Daarmee geven B&W nog meer macht af. Grip op die externen heeft men immers niet. Noch kan men beoordelen wat daar achter de schermen gebeurt. Men neemt genoegen met het eindproduct, ongeacht hoe het tot stand is gekomen.
Dat er op deze manier van democratische controle niets meer terecht komt, moge duidelijk zijn. De ontwikkelaars/bouwers maken de dienst uit. Tenminste zo lang een gemeente maar wil bouwen. Je kunt als B&W/lokale politiek ook beslissen om niet meer te willen groeien. Niet meer inwoners en dus meer huizen. Hou het inwonertal stabiel; herbezet vrijkomende woningen en niet meer dan dat. Heeft ook voordelen inzake verkeersoverlast, luchtvervuiling, groen en nog zo meer.
Het kost alleen geld. Elke nieuwe woning levert de gemeentekas zo’n 4000 euro per jaar extra op.
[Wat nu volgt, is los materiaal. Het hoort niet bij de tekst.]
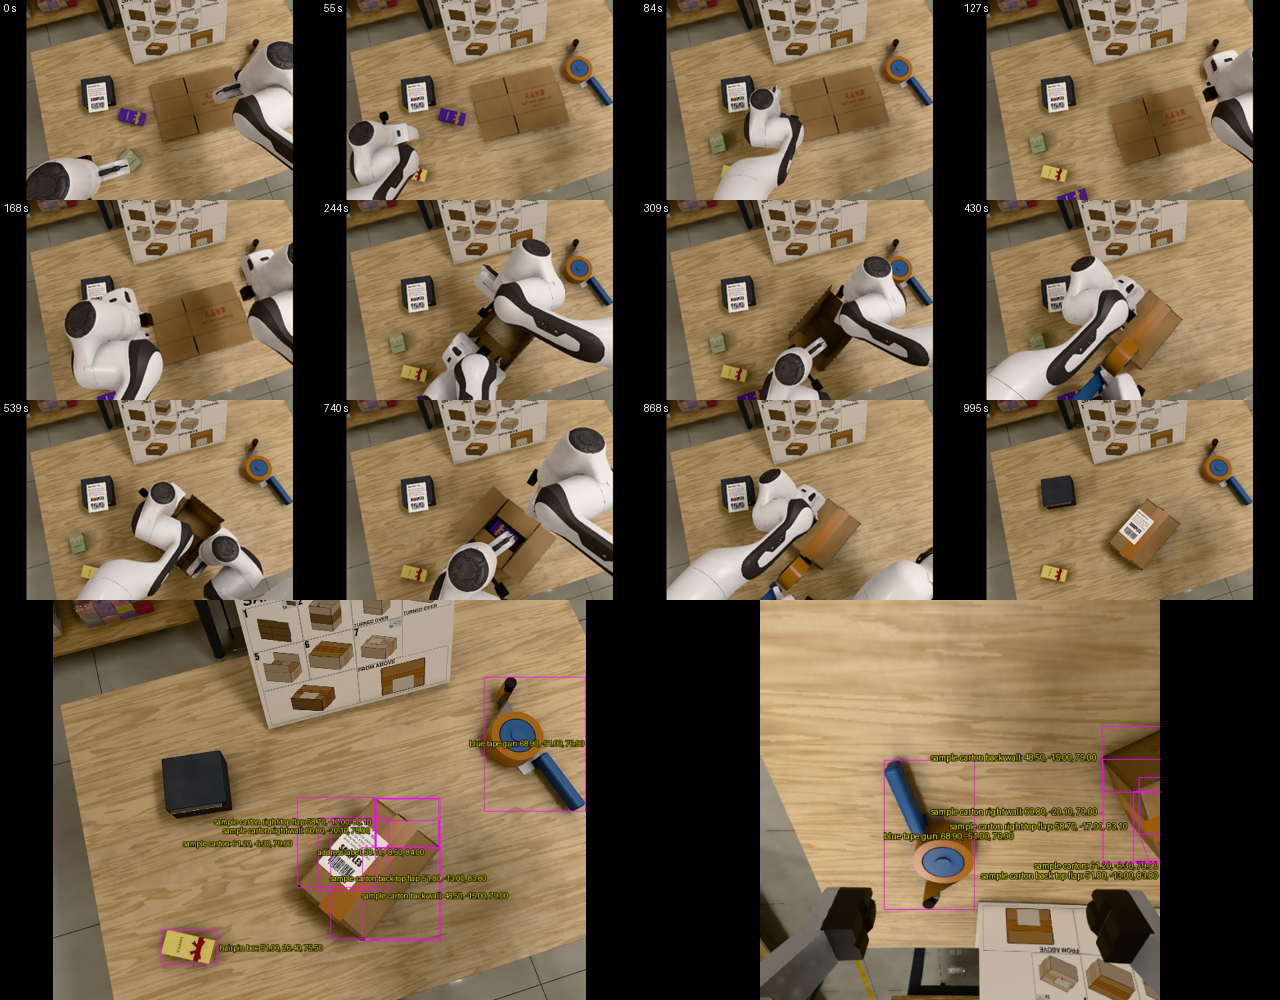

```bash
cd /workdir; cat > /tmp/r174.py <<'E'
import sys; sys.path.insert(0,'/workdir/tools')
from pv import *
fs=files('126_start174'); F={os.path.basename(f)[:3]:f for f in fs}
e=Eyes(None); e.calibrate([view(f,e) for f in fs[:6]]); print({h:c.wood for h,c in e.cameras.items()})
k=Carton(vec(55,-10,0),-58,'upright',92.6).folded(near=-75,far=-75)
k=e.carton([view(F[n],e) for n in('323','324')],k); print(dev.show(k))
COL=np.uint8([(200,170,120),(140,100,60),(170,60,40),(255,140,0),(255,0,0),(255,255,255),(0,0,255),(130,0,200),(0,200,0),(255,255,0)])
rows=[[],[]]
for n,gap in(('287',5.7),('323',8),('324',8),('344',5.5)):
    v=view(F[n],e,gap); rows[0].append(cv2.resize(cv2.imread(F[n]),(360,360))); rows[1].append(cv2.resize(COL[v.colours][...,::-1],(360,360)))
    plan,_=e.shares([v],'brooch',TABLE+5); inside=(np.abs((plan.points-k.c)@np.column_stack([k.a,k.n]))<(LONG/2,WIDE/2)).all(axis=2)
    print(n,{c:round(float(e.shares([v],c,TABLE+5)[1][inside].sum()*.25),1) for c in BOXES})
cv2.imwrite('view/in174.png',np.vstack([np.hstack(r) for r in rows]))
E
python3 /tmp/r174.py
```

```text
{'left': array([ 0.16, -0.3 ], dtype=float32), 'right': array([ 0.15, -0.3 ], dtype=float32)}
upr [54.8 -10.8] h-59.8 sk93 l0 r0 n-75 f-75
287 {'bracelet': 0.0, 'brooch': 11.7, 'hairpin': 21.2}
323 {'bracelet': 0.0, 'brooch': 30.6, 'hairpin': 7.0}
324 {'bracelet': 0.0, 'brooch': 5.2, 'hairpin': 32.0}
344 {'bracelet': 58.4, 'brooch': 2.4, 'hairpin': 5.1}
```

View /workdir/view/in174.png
Bij een stabiele bevolking zal de gemeente ook genoegen moeten nemen met lagere rijksuitkeringen.
Die prijs betalen om de macht van ontwikkelaars/bouwers te breken is een vraag waarop een politiek antwoord nodig is. Leidschendam-Voorburg kan het met reserves van zo’n 200 miljoen euro op zich doen. Een liberaal stadsbestuur, met de traditioneel warme banden naar de wereld van ontwikkelaars/bouwers, zal er echter niet toe overgaan.
Op naar het ‘Wassenaar aan de Vliet’ want alleen aan luxe woningen is geld te verdienen; niet aan sociale woningbouw. Dat doen ze elders maar, maar niet hier. Wij zijn een ‘groene woongemeente’. Voor de happy few.